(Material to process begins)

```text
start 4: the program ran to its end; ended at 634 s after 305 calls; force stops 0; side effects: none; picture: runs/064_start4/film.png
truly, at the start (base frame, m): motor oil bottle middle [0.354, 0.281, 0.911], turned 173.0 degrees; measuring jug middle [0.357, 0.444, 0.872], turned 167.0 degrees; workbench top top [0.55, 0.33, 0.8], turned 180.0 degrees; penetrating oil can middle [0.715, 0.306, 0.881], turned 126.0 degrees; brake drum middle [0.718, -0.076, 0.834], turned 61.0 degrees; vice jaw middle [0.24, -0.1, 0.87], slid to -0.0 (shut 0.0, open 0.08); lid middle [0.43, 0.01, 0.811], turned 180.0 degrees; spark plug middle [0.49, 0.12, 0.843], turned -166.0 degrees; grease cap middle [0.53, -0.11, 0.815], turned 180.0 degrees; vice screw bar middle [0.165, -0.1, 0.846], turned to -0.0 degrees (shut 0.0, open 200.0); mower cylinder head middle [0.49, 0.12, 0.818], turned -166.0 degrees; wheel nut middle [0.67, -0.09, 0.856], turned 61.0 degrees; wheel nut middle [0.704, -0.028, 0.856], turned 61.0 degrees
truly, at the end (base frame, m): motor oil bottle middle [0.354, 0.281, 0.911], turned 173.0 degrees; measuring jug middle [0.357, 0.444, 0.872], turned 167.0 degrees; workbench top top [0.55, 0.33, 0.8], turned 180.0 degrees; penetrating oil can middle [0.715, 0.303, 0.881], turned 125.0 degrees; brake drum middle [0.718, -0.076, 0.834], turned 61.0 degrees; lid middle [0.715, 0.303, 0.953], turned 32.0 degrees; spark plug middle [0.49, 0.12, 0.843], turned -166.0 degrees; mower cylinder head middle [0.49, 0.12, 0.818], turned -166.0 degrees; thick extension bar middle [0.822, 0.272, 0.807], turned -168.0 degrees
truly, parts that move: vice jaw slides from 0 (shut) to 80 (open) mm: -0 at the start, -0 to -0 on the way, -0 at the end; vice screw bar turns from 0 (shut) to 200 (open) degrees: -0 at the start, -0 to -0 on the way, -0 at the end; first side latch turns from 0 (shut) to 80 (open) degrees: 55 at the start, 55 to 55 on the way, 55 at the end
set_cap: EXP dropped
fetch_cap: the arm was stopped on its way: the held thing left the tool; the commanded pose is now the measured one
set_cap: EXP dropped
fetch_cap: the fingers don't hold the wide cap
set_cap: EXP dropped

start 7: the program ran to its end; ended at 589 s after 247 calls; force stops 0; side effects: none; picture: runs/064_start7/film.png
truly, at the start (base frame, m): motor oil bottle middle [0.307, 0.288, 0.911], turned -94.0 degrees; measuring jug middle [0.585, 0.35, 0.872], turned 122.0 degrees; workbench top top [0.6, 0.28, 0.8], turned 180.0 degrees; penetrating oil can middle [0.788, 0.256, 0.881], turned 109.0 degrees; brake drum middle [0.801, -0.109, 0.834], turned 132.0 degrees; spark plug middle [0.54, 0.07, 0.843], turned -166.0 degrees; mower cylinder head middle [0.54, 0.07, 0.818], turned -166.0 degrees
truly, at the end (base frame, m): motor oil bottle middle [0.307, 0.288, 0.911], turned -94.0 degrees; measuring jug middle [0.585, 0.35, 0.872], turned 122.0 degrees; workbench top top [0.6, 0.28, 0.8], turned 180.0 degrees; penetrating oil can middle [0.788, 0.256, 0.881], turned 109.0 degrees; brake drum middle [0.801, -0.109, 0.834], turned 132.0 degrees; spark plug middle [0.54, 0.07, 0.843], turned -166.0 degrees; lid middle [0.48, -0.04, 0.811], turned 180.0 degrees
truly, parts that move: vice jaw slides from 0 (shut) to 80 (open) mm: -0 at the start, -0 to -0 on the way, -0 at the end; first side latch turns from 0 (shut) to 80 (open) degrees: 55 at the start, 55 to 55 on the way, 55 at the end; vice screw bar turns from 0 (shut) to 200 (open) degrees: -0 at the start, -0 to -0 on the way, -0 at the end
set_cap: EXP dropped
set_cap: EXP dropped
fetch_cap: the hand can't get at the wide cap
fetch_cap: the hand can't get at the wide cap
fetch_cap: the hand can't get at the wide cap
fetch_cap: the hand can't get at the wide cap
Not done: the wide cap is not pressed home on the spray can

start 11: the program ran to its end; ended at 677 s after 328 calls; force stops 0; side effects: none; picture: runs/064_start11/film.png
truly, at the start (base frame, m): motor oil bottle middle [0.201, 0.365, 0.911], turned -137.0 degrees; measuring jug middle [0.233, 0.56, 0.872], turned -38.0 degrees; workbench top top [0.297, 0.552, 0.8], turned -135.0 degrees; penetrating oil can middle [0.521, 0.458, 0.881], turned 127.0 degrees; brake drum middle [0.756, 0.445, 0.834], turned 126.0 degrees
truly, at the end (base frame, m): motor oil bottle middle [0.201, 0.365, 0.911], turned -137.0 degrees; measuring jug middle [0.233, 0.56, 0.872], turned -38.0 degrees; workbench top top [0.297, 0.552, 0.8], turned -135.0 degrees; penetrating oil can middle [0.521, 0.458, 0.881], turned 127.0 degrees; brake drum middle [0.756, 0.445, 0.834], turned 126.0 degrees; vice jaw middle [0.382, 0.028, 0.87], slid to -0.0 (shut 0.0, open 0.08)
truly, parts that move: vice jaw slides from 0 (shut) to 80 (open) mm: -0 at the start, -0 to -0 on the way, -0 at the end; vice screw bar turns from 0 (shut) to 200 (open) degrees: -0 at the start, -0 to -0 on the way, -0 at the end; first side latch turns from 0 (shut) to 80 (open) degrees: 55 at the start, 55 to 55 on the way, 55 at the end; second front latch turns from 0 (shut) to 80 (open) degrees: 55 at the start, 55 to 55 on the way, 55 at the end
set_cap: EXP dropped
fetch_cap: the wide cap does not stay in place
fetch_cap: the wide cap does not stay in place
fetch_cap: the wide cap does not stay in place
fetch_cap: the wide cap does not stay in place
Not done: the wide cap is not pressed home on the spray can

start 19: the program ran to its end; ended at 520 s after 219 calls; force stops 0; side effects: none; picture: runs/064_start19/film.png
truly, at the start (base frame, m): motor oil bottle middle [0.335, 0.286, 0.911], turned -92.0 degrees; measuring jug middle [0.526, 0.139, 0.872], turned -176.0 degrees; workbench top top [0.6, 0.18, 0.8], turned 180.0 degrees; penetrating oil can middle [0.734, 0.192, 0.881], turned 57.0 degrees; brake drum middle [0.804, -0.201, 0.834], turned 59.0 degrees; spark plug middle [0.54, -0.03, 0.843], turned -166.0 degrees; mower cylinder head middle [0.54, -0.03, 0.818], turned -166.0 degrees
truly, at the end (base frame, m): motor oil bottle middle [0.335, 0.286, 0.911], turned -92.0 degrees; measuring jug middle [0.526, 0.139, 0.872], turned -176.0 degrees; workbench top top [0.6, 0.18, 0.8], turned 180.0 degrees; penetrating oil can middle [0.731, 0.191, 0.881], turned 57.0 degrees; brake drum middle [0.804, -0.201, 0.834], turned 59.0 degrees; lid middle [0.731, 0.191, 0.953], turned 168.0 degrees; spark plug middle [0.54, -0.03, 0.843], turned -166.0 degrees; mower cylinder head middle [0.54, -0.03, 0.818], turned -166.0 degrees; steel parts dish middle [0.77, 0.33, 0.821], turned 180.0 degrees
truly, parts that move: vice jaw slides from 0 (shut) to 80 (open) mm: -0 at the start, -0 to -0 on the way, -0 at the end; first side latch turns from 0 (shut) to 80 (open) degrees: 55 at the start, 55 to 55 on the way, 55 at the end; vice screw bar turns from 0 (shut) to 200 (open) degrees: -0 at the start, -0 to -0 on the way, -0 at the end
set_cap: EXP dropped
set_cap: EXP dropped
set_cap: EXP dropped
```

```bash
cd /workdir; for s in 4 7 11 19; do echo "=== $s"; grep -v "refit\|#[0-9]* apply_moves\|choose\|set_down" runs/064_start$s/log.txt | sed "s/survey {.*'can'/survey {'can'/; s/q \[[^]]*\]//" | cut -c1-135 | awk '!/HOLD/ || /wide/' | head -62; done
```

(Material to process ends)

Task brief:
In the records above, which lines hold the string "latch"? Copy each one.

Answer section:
truly, parts that move: vice jaw slides from 0 (shut) to 80 (open) mm: -0 at the start, -0 to -0 on the way, -0 at the end; vice screw bar turns from 0 (shut) to 200 (open) degrees: -0 at the start, -0 to -0 on the way, -0 at the end; first side latch turns from 0 (shut) to 80 (open) degrees: 55 at the start, 55 to 55 on the way, 55 at the end
truly, parts that move: vice jaw slides from 0 (shut) to 80 (open) mm: -0 at the start, -0 to -0 on the way, -0 at the end; first side latch turns from 0 (shut) to 80 (open) degrees: 55 at the start, 55 to 55 on the way, 55 at the end; vice screw bar turns from 0 (shut) to 200 (open) degrees: -0 at the start, -0 to -0 on the way, -0 at the end
truly, parts that move: vice jaw slides from 0 (shut) to 80 (open) mm: -0 at the start, -0 to -0 on the way, -0 at the end; vice screw bar turns from 0 (shut) to 200 (open) degrees: -0 at the start, -0 to -0 on the way, -0 at the end; first side latch turns from 0 (shut) to 80 (open) degrees: 55 at the start, 55 to 55 on the way, 55 at the end; second front latch turns from 0 (shut) to 80 (open) degrees: 55 at the start, 55 to 55 on the way, 55 at the end
truly, parts that move: vice jaw slides from 0 (shut) to 80 (open) mm: -0 at the start, -0 to -0 on the way, -0 at the end; first side latch turns from 0 (shut) to 80 (open) degrees: 55 at the start, 55 to 55 on the way, 55 at the end; vice screw bar turns from 0 (shut) to 200 (open) degrees: -0 at the start, -0 to -0 on the way, -0 at the end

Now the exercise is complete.